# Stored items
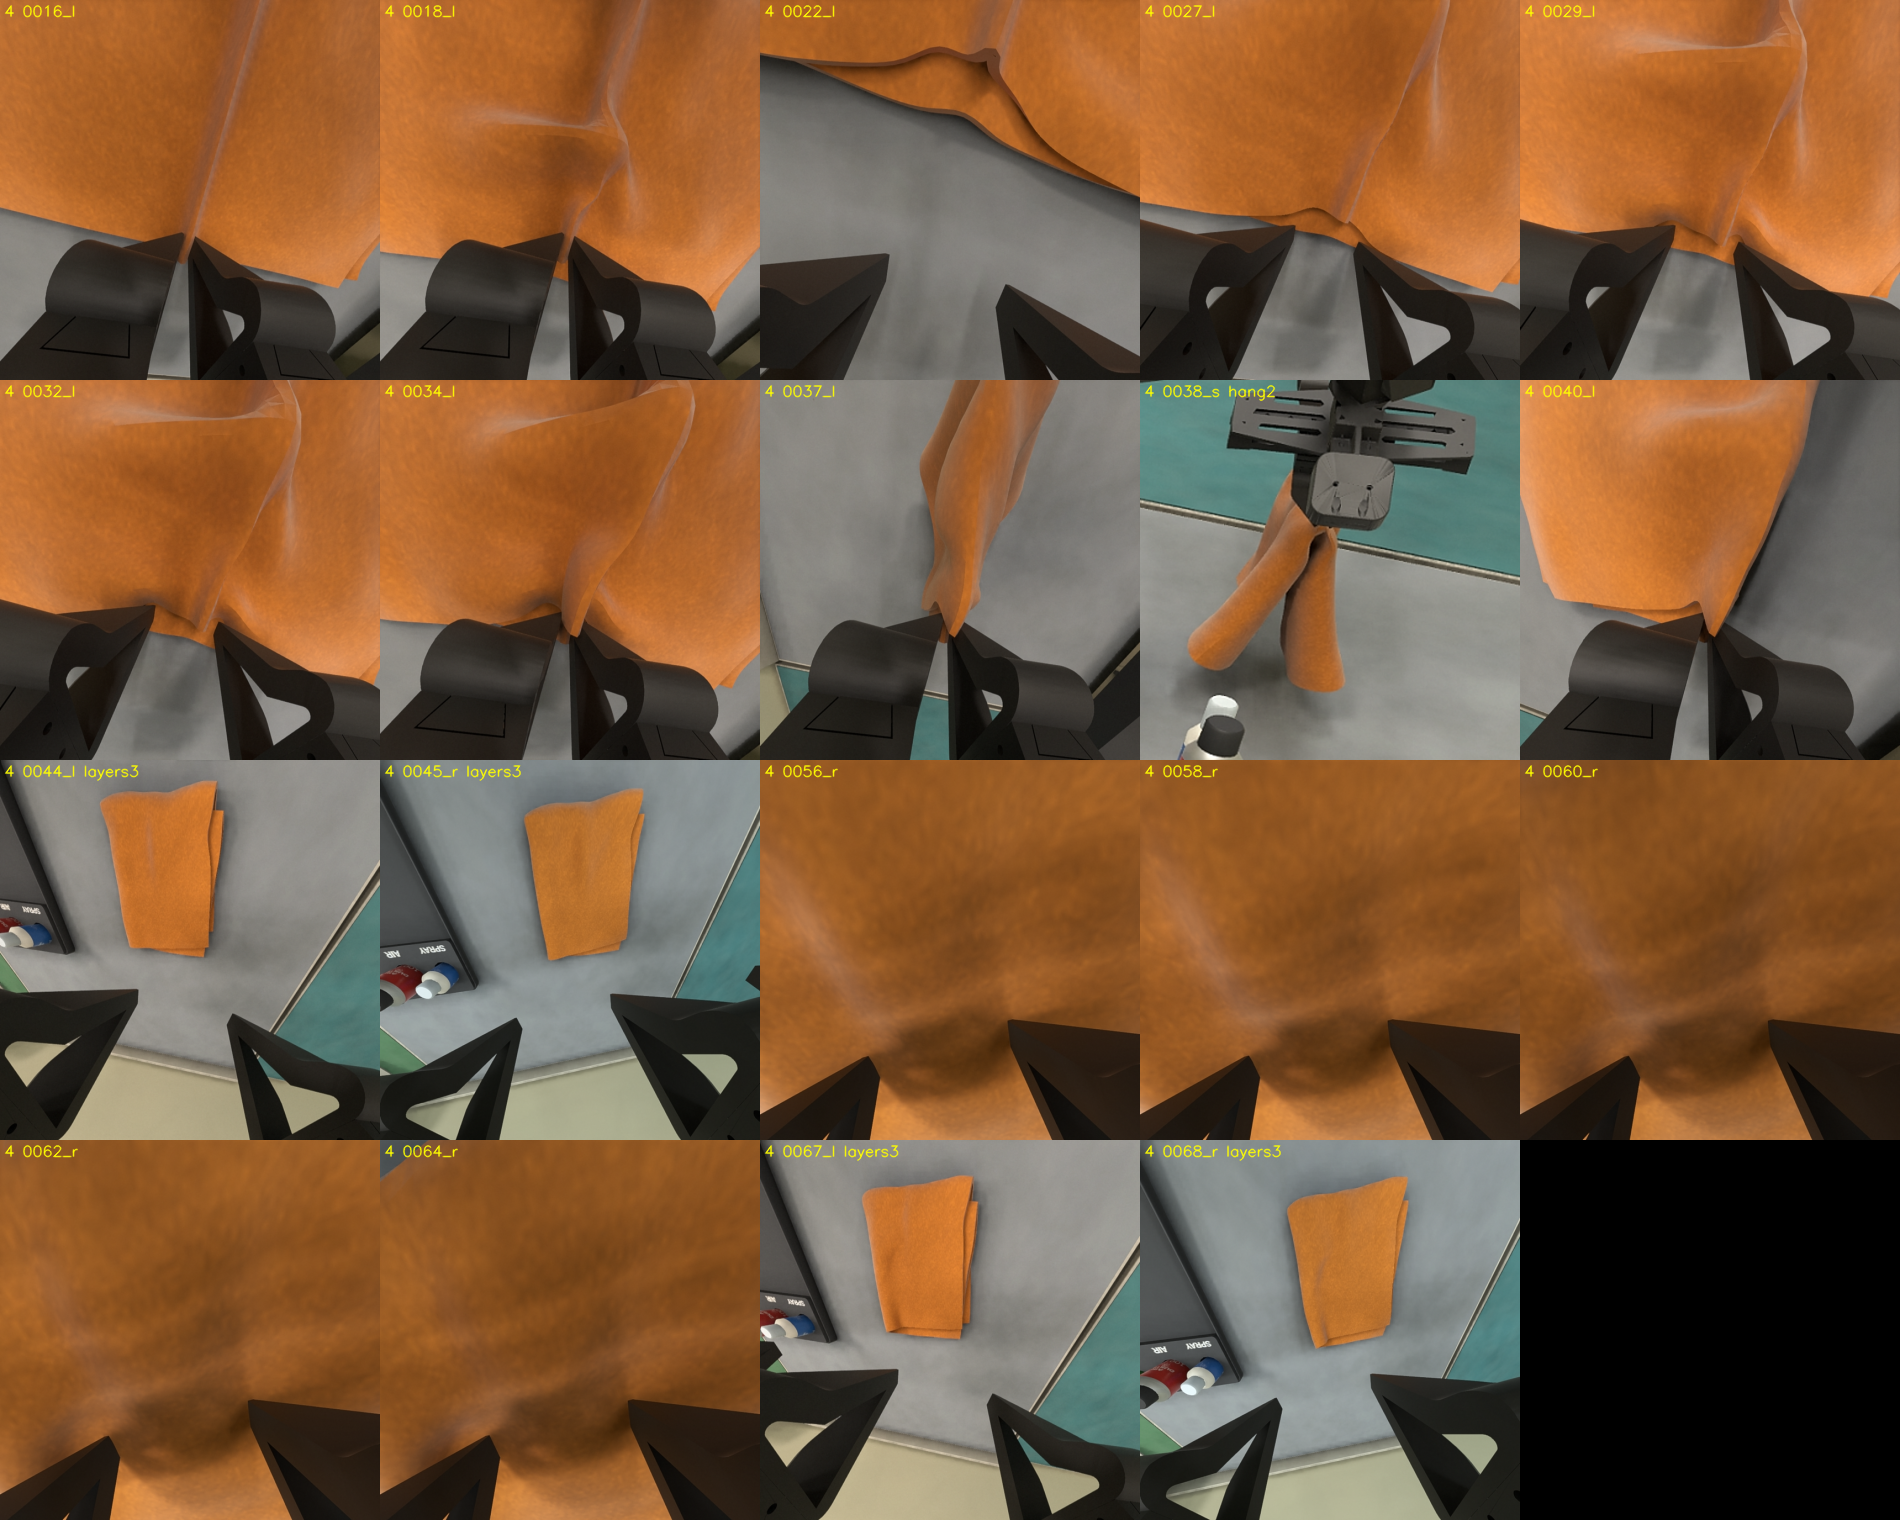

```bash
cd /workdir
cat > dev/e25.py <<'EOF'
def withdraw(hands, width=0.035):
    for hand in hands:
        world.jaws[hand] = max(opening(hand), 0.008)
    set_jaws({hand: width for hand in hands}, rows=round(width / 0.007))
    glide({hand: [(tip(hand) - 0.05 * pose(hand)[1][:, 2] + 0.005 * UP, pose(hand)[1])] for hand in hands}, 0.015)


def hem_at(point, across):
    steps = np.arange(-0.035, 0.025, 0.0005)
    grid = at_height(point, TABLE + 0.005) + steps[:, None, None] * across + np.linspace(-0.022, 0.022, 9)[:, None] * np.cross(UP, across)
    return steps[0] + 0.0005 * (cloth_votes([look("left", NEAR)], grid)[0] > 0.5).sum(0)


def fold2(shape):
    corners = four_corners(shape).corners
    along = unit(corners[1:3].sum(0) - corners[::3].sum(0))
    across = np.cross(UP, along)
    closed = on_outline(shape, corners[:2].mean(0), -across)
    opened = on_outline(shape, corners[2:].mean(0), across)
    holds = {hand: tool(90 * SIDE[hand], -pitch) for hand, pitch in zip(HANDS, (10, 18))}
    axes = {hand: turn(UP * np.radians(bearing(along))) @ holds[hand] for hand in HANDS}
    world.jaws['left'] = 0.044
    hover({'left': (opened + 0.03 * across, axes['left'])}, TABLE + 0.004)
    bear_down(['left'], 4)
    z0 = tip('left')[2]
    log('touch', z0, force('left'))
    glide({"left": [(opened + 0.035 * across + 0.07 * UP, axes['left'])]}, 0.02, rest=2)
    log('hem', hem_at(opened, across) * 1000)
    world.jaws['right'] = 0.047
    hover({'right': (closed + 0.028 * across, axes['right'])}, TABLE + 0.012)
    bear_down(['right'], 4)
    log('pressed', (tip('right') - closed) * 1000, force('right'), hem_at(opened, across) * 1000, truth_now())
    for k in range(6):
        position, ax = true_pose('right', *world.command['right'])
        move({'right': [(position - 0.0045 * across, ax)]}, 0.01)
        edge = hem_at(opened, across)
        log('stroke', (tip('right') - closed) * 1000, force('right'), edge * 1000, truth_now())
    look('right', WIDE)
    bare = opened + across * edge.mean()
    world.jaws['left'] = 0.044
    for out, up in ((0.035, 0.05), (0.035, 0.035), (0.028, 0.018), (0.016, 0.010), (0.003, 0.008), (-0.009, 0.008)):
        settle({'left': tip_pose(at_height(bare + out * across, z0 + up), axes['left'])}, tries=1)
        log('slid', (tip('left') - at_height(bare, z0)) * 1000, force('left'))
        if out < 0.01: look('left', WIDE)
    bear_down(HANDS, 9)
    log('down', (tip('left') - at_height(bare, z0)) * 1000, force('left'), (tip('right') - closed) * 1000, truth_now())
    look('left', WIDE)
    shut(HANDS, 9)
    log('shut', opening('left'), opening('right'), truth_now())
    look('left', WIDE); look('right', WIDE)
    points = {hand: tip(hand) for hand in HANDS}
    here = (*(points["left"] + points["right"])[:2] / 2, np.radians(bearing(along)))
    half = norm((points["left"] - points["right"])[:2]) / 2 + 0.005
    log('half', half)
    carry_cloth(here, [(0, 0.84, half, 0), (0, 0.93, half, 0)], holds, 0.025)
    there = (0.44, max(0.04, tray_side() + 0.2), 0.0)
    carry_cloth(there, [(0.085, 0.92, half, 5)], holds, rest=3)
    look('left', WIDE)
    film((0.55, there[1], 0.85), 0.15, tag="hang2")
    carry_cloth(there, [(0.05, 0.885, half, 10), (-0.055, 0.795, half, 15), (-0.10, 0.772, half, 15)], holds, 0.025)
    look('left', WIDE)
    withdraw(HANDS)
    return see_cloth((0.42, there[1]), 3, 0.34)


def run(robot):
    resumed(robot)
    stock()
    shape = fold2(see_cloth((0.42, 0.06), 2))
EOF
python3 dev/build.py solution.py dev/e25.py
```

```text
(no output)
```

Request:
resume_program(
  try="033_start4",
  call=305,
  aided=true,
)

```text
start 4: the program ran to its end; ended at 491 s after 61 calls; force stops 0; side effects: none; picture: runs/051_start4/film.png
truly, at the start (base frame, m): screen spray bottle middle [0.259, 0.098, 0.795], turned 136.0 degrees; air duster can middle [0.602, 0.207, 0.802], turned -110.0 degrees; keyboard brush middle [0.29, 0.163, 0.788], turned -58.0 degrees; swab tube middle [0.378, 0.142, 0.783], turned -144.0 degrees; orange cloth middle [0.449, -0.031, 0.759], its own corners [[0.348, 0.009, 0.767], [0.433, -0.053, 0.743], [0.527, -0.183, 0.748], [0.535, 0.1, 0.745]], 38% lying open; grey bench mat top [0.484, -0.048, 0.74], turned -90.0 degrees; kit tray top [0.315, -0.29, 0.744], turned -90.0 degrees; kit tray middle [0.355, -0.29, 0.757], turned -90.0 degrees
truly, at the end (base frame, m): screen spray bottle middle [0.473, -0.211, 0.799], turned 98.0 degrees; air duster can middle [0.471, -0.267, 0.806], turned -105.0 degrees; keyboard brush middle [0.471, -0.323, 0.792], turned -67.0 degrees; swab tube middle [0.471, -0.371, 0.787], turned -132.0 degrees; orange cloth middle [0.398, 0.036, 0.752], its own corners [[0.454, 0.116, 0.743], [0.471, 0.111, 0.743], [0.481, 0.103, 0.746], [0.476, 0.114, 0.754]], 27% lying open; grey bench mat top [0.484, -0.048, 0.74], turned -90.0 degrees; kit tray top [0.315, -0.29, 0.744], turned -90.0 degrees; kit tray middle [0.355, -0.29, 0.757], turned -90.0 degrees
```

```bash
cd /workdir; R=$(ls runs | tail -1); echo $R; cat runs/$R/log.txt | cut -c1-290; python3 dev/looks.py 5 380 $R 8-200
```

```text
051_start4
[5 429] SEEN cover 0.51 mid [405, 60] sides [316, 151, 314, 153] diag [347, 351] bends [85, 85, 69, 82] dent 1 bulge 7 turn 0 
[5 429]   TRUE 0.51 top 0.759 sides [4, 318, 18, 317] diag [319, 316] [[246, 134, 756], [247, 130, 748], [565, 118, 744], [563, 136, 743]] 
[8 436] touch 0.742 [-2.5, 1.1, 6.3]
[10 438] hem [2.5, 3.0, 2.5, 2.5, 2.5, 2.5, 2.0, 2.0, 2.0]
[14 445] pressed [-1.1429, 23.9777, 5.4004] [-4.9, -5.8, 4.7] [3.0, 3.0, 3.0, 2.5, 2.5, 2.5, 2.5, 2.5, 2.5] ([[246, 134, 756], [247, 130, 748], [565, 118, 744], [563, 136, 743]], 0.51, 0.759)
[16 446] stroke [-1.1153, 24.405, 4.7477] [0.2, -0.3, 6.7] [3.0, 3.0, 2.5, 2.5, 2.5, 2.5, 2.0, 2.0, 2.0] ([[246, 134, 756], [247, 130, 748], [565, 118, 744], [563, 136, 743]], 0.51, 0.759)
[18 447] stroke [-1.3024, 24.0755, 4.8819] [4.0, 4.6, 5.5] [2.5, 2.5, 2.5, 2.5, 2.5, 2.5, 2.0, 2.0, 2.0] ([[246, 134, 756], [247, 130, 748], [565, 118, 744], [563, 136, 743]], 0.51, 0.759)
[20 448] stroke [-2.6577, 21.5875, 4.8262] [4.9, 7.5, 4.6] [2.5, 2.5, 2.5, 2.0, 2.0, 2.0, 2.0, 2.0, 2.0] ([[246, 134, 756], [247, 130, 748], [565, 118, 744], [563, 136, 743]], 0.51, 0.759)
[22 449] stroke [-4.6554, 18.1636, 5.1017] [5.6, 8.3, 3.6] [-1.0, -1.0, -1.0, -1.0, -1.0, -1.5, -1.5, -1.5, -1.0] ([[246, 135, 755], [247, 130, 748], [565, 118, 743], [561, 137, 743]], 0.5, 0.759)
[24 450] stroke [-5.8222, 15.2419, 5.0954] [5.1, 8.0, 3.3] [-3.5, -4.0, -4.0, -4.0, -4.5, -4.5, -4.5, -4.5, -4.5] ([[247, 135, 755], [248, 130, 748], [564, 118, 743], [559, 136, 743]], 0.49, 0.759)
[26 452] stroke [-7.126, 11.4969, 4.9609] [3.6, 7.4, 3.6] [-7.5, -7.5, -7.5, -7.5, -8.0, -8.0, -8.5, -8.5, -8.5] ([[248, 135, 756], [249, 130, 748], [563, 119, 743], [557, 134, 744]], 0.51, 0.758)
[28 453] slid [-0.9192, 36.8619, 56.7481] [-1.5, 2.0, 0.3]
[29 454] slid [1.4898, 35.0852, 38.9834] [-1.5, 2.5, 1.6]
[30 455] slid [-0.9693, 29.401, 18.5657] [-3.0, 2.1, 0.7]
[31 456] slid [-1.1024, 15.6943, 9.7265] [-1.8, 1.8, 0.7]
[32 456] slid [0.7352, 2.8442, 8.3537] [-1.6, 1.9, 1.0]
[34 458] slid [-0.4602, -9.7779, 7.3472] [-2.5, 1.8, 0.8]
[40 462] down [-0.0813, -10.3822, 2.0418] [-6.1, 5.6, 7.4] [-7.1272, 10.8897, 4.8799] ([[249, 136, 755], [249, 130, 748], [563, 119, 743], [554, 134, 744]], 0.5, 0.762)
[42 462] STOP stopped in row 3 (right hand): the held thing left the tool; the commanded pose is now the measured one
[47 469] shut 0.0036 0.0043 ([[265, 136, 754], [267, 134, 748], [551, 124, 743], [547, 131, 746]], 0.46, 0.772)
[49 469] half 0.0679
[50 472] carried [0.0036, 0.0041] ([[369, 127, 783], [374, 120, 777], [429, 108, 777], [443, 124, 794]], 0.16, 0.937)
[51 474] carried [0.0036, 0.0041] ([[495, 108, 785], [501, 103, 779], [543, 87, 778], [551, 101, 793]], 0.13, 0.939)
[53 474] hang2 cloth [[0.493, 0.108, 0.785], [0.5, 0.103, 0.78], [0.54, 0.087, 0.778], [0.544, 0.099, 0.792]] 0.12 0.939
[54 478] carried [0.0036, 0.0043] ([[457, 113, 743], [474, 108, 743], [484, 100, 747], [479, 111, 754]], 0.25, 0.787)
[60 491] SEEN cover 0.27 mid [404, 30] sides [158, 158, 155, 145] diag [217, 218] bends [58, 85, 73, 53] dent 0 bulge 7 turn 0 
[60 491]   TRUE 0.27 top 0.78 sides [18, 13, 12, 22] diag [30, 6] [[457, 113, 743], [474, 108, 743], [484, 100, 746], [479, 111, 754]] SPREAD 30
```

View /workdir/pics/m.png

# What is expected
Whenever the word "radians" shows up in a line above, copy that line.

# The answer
    axes = {hand: turn(UP * np.radians(bearing(along))) @ holds[hand] for hand in HANDS}
    here = (*(points["left"] + points["right"])[:2] / 2, np.radians(bearing(along)))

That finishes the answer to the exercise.